Konuşma konumuz Marmara Adaları ise, turizme 1950’li yılların ortasından itibaren adım atıyor. İlk olarak karşı kıyıda, Erdek’te başlıyor pansiyonculuk ve ardından oteller. Efsanevi TUSAN otel zincirine Uludağ sonrası eklenen ikinci halka Erdek’deki Gül Plaj oteli. Açıldığı ilk iki yıl TUSAN Erdek oteli olarak faaliyet gösteriyor Gül Plaj oteli. Erdek’te turizmin başlangıcı ise bölgedeki kamu kampları sayılabilir. Erdek’in hemen önündeki Zeytinli Ada ilk kamu kampına ev sahipliği yapmış uzun yıllar. Avşa ve Marmara adaları ise 1950’lerin sonundan itibaren, Erdek’in hemen ardından turizmle tanışıyor. Bu yıl Büyükada’da Adalar Müzesi tarafından açılan iki serginin başlığı ‘Bodrum ve Marmaris Yokken, Adalar Vardı’ idi. Sergiler halen Büyükada Vapur iskelesi yolcu alanında izlenebilir. Bir tarafında Burgaz, diğerinde Büyükada yer alıyor vapur iskelesi üzerindeki bu sergilerin. Ama aynı tanım, Marmara Adaları için de kullanılabilir. Yani Bodrum, Marmaris ve hatta Antalya yokken turizmde Marmara Adaları vardı. Erdek Ankara ve Eskişehir’den turist alarak başlamıştı yolculuğuna. Marmara Adaları, yani Marmara Adası ve Avşa ise İstanbul’dan. Çünkü bu iki adaya İstanbul düzenli vapur seferleri vardı. Marmara Adalılar bu seferlerin vapurlarını hala hayırla yad ederler. Bu vapurları çekip de yerine motordan bozma arabalı vapurları koyanlara da epeyce kızgınlar. 1990’lı yıllarda Bedrettin Dalan döneminde sefere konan deniz otobüsleri, yolculuk süresini kısaltmış ama en ufak bir havada iptal ediliverince Adalılar da haklı olarak tepki gösteriyorlar. O deniz otobüsleri de artık neredeyse Marmara’dan çekildi çekilecek noktaya geldi denebilir. Bu yaz hemen hepsi, Ege’ye Yunanistan adalarına yolcu taşıyorlar.
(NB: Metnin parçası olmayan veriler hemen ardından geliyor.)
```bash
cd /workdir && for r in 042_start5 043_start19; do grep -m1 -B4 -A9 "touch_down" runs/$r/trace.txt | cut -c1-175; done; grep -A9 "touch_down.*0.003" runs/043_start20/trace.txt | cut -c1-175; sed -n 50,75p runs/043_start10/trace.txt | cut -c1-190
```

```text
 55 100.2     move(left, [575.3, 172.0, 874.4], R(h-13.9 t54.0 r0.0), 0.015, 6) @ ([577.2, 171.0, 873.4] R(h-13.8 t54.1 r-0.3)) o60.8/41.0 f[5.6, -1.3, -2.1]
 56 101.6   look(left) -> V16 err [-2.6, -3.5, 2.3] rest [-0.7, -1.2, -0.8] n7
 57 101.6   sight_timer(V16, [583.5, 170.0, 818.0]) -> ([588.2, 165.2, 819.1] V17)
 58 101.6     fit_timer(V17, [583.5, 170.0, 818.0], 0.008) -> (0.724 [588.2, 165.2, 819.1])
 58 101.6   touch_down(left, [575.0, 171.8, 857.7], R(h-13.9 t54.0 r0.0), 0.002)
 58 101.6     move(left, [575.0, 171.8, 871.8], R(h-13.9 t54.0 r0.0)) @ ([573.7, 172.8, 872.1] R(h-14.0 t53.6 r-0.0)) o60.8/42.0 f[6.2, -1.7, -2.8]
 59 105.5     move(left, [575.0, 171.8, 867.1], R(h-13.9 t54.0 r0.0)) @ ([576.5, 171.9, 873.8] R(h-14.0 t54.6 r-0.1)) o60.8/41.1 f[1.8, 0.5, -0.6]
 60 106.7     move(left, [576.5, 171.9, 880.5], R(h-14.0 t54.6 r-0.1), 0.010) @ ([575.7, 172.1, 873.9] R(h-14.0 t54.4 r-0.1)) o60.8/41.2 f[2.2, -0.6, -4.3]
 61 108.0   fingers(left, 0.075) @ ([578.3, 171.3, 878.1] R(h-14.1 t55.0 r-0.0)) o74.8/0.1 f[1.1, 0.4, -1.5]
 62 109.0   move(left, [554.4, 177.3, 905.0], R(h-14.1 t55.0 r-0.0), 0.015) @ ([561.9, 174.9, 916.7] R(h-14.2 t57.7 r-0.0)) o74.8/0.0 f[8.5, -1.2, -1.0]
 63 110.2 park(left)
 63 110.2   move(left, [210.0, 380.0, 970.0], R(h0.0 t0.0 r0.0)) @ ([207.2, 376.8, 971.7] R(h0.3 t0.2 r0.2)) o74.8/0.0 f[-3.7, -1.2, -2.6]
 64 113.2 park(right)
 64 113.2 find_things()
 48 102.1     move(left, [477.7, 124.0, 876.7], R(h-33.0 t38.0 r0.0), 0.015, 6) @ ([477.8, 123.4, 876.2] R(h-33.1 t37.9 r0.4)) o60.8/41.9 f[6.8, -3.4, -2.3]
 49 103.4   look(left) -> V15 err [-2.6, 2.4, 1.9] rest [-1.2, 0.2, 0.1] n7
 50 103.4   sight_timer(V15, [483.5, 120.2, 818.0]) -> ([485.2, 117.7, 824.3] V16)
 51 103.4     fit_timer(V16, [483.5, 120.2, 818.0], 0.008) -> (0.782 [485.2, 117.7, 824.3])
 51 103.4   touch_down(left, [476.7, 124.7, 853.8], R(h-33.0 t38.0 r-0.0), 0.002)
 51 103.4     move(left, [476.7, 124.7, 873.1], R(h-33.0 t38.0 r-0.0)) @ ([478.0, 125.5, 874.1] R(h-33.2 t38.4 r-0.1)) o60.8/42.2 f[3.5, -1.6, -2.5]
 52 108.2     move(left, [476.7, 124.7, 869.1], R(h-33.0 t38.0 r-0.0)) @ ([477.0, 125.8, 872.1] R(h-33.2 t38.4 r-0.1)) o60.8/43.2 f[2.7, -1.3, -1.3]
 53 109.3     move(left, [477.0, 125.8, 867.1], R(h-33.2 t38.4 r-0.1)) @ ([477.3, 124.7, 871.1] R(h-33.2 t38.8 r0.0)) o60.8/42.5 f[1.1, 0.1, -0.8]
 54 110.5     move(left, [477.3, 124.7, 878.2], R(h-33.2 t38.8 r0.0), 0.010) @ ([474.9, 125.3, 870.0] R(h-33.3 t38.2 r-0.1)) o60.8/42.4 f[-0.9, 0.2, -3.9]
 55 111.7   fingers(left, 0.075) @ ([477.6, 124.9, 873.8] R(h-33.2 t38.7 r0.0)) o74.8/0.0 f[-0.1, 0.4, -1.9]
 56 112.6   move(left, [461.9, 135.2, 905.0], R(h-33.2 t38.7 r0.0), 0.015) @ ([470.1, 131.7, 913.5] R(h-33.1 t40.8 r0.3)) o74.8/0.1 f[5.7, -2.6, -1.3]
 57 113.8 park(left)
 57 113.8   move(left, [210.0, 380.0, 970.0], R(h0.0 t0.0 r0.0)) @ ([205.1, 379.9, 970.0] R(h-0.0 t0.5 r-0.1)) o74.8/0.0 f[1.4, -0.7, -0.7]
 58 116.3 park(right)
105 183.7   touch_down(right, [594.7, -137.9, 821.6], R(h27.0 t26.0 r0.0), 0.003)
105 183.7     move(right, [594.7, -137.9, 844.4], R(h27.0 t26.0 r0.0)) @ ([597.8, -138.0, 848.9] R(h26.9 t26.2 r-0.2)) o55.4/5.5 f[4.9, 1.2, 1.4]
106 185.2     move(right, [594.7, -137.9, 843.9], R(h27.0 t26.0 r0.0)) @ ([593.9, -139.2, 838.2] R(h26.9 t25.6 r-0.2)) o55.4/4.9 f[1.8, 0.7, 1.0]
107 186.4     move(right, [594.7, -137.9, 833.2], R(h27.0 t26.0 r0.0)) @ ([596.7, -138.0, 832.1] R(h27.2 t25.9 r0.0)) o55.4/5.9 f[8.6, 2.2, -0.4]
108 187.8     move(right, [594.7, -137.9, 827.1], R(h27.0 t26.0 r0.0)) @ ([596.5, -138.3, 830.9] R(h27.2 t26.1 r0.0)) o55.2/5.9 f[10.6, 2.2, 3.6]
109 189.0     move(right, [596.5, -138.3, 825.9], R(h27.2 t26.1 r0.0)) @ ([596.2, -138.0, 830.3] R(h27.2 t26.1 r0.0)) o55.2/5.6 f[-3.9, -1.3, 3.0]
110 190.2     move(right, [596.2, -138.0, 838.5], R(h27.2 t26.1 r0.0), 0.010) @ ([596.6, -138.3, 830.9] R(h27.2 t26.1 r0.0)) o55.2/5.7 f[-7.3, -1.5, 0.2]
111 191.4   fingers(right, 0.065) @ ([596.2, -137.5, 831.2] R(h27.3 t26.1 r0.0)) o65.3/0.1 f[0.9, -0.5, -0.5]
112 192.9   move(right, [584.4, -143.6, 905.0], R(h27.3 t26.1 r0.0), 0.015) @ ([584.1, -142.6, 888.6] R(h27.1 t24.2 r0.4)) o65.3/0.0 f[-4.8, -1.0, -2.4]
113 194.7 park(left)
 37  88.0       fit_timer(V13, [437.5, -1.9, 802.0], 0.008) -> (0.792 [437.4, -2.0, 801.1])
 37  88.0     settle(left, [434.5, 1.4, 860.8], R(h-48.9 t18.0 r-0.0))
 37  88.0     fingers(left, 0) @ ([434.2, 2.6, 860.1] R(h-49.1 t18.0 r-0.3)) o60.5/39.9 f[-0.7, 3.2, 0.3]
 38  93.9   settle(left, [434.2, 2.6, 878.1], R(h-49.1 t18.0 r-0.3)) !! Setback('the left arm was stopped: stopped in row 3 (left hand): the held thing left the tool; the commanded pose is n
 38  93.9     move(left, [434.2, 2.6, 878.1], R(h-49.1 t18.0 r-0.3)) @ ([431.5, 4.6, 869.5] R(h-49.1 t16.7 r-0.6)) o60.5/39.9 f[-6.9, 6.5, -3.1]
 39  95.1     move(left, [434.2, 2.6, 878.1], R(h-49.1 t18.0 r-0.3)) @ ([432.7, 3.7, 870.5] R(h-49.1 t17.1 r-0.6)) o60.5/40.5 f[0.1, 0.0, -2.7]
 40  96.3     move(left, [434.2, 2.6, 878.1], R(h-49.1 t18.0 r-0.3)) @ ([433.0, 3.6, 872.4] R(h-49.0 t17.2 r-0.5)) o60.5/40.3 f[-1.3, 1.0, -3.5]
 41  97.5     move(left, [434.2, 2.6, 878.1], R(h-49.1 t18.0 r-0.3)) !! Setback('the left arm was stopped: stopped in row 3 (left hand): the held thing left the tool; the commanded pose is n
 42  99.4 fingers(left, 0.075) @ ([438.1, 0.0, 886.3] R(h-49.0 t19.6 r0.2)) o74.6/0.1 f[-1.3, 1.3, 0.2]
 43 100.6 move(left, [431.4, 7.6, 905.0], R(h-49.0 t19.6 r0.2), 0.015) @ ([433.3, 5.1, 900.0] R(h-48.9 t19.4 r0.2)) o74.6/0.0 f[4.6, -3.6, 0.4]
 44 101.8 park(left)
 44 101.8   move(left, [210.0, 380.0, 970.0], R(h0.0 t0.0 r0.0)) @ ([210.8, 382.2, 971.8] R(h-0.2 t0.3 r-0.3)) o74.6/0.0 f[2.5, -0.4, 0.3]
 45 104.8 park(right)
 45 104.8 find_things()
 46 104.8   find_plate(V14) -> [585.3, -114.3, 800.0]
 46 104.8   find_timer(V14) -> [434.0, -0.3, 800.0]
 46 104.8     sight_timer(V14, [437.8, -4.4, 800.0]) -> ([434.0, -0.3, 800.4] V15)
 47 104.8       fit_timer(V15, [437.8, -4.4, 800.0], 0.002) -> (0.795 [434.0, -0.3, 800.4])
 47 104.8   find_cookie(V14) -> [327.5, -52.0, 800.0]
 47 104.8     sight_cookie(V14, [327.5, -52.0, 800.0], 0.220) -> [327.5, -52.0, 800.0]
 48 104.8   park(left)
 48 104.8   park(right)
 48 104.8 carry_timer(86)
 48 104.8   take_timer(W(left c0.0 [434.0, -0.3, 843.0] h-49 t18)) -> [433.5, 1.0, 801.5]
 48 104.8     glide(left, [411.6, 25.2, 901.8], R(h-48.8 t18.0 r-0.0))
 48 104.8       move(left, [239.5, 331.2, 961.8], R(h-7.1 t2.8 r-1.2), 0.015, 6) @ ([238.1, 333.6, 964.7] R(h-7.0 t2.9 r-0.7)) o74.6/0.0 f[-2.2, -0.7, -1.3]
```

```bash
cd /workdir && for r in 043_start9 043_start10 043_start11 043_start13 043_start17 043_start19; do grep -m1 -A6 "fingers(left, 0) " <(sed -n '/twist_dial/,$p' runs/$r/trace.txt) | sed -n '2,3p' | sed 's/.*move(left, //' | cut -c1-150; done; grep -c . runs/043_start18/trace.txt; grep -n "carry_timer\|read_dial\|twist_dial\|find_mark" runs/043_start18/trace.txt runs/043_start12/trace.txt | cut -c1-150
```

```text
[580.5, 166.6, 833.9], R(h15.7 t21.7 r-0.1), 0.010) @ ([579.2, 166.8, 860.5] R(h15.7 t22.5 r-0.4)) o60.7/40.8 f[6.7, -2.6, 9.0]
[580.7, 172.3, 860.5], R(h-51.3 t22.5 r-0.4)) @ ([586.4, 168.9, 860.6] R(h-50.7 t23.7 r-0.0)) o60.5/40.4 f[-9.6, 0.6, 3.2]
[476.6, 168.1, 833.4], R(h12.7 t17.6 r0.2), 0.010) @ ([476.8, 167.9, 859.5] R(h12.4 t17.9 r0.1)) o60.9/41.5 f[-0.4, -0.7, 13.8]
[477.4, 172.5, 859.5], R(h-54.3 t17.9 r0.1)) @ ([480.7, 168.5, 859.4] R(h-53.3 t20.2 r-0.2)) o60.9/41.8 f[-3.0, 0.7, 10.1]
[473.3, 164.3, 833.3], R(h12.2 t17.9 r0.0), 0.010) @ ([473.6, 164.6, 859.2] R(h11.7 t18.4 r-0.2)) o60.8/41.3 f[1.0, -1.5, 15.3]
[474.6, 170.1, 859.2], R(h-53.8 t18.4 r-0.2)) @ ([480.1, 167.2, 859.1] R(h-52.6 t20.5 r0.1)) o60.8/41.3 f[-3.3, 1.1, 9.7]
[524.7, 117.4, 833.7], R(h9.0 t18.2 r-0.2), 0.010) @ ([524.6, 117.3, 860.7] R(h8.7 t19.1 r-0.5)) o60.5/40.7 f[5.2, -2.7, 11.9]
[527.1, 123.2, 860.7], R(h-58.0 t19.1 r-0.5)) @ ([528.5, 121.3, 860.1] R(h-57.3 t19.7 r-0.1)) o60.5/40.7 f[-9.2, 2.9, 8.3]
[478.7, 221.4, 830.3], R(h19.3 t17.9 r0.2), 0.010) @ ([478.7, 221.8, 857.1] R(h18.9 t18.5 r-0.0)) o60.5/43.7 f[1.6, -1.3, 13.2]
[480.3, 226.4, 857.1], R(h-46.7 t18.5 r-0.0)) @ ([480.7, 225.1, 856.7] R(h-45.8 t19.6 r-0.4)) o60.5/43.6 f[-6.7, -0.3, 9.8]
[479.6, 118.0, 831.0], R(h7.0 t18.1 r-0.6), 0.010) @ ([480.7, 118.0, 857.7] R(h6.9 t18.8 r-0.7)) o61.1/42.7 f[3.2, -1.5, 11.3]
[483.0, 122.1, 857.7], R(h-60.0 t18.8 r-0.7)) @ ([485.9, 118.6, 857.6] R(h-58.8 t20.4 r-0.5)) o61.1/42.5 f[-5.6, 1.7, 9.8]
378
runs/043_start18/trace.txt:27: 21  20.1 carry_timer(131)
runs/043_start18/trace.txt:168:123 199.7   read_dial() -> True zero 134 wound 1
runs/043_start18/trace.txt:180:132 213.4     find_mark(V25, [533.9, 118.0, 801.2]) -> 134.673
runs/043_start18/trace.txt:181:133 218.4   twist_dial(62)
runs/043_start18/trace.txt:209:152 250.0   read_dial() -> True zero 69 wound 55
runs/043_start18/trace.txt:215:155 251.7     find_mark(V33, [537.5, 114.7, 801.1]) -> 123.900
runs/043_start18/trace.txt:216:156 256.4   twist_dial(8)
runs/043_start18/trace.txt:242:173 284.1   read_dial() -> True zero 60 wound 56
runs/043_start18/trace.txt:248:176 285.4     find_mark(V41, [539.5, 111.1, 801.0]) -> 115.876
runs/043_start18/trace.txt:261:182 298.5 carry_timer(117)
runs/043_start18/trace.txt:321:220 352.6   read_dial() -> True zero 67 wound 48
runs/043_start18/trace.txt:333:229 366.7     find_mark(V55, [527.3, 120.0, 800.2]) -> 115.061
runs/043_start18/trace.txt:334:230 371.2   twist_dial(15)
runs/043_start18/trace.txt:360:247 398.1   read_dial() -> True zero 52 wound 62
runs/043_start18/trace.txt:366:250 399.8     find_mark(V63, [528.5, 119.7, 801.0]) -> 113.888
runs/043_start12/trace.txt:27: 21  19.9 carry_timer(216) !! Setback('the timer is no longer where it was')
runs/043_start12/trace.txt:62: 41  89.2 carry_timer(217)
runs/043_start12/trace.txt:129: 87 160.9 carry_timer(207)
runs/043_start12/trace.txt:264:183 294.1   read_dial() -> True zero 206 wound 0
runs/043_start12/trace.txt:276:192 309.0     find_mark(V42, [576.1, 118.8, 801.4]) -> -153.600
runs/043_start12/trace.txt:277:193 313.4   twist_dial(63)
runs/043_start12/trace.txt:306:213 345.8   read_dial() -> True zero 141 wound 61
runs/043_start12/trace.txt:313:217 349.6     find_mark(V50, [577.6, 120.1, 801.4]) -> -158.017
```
Konuşmalarım hem Marmara ve hem de Avşa’da turizmin dünü ile başlamıştı ama asıl ilgiyi, konuyu bugüne getirdiğimde ve izleyicilerle daha çok göz göze gelme imkanı bulduğumda yakaladım denebilir. Çünkü nasıl başladığı değil, nasıl bu hale gelindiği ilgilendiriyordu onları. Ve bu halden nasıl düze çıkılacağı… Her iki ada da dünden kalan ne varsa yok etmişti. Eski Rum yerleşiminden neredeyse hiç iz kalmamıştı. Marmara Adası’nda belki o kadar değil ama Avşa bir beton ada olmuştu. Avşa’ya ilk gidişimdi. Ada, turizm açısından her şeye sahip bir coğrafyada, hemen her noktasından denize inmeye izin veren jeolojik yapısıyla turizmde hala aranan bir yer olabilecekken, insan eliyle bu hale nasıl geldiğini anlayamıyor insan. Daha doğrusu anlayabiliyor. Çünkü bu facia, hemen her turizm bölgemizde yaşandı ve ne yazık ki hala yaşanmaya da devam ediyor. 1980’li yıllarda İspanya’dan ders alalım da betonlaşmayalım derdik, bunun üzerine uzun uzun yazılar yazardık. Aslında İspanya’ya kadar gitmeye gerek yok, Avşa’ya, Erdek’e, İstanbul’un Kumburgaz-Silivri hattına baksak, yapılan hatalardan ders alırdık ama ne mümkün…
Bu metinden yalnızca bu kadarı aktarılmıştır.